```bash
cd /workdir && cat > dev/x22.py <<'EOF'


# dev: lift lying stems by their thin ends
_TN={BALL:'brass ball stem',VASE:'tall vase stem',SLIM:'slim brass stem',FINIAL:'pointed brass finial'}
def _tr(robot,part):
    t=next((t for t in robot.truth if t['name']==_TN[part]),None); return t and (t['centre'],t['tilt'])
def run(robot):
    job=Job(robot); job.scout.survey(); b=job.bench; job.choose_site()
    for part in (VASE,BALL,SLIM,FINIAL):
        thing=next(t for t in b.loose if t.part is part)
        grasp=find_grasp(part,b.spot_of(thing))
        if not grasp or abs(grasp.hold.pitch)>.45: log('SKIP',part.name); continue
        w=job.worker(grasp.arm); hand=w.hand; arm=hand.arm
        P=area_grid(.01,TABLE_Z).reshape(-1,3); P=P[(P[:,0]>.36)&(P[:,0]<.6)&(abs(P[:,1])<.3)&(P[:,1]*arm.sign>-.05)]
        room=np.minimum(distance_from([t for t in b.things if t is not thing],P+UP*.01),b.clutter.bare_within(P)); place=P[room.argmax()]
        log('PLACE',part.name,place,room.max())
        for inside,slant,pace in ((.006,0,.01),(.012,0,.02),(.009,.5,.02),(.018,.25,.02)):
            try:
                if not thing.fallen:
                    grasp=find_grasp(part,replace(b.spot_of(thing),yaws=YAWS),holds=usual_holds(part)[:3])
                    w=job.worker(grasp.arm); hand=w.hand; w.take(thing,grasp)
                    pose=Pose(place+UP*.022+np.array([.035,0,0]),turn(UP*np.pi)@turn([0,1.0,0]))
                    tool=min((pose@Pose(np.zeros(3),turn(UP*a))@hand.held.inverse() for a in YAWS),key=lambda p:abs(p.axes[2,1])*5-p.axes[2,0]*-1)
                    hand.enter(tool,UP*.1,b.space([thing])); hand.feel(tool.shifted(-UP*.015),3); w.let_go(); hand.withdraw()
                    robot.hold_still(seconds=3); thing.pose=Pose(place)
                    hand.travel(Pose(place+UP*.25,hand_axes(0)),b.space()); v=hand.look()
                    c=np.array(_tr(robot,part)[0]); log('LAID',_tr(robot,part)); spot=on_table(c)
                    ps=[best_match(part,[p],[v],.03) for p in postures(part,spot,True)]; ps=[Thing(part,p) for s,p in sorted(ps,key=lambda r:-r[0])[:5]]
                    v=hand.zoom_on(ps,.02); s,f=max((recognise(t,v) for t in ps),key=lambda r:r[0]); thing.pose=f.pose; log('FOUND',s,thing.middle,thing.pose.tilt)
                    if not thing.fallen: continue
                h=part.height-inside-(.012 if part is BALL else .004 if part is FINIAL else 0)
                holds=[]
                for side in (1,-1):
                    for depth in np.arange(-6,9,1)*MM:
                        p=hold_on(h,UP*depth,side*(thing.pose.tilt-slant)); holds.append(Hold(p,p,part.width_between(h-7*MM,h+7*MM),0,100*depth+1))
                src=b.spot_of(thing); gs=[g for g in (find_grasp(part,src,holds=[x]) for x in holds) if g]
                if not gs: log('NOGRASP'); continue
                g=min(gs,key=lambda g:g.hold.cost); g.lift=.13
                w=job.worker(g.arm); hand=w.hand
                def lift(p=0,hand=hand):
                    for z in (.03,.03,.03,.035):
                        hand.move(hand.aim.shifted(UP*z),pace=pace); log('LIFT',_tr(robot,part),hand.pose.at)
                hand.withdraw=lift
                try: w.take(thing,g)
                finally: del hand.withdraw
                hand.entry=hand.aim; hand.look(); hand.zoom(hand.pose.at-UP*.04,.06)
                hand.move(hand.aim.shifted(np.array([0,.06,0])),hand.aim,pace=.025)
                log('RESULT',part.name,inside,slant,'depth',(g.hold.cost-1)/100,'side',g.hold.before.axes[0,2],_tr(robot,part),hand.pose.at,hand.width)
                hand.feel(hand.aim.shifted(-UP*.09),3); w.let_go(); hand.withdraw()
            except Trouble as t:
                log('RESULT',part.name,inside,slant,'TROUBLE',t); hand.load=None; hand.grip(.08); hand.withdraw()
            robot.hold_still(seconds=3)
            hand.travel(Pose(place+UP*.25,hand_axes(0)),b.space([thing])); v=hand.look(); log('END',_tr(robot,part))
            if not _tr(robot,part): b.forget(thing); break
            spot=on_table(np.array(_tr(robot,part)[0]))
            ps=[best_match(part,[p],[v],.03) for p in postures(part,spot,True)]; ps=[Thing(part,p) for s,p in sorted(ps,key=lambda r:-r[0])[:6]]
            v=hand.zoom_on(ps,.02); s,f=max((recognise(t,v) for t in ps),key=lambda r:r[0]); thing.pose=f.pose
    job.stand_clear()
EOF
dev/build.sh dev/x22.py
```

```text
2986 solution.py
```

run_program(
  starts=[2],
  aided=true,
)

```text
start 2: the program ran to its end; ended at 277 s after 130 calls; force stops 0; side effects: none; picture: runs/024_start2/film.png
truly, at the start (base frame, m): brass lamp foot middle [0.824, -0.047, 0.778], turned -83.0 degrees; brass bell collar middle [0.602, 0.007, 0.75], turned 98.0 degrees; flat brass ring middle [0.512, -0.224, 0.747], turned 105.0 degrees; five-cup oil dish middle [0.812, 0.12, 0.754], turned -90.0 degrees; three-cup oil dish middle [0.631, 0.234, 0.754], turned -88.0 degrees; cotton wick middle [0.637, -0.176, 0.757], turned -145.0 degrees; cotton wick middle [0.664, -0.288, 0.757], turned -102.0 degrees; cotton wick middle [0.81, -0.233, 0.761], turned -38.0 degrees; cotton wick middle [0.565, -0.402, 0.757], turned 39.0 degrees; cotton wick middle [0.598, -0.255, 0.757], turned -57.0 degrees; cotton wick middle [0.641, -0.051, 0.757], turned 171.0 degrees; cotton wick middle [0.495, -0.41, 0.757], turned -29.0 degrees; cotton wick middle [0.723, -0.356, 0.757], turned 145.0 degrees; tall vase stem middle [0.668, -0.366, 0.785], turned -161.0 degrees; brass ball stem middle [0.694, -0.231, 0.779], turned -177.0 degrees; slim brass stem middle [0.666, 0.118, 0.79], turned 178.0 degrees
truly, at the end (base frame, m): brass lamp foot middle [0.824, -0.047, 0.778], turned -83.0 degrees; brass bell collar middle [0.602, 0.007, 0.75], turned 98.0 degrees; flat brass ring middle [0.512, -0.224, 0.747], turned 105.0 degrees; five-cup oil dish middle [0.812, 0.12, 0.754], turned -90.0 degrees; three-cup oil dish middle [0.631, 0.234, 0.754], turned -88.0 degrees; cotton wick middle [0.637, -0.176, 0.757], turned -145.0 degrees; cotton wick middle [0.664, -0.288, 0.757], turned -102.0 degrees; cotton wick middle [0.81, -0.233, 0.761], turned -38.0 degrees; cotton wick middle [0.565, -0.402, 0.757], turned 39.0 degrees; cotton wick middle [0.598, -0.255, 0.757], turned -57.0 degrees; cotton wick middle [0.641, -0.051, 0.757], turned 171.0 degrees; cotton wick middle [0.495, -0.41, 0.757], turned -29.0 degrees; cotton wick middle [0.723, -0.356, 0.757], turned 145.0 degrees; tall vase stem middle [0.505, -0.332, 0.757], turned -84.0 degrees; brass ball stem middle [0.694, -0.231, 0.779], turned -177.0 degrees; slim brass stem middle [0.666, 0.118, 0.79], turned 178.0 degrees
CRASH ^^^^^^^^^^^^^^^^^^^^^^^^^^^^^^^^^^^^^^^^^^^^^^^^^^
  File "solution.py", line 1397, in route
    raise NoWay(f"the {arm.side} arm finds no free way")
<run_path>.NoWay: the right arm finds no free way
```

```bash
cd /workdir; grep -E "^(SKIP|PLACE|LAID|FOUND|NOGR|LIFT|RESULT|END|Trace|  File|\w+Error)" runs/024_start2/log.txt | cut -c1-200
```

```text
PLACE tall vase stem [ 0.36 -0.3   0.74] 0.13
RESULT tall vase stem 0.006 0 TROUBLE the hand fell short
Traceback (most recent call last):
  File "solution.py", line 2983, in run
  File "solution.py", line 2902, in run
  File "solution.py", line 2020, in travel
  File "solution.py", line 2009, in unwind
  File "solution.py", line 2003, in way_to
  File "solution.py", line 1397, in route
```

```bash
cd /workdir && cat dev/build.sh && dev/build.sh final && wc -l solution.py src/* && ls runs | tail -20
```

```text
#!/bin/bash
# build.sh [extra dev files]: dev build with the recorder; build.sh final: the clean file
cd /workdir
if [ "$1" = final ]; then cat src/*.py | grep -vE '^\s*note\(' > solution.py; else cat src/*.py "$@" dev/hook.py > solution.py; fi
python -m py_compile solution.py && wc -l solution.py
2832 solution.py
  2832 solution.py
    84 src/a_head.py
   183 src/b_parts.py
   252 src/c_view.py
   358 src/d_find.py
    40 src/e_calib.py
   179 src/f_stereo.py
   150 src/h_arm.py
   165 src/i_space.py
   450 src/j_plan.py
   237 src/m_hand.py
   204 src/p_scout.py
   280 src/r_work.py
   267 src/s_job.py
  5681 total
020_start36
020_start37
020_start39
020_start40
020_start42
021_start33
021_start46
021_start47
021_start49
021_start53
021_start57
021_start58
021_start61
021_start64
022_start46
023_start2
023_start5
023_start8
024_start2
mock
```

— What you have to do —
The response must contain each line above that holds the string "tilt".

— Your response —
    t=next((t for t in robot.truth if t['name']==_TN[part]),None); return t and (t['centre'],t['tilt'])
                    v=hand.zoom_on(ps,.02); s,f=max((recognise(t,v) for t in ps),key=lambda r:r[0]); thing.pose=f.pose; log('FOUND',s,thing.middle,thing.pose.tilt)
                        p=hold_on(h,UP*depth,side*(thing.pose.tilt-slant)); holds.append(Hold(p,p,part.width_between(h-7*MM,h+7*MM),0,100*depth+1))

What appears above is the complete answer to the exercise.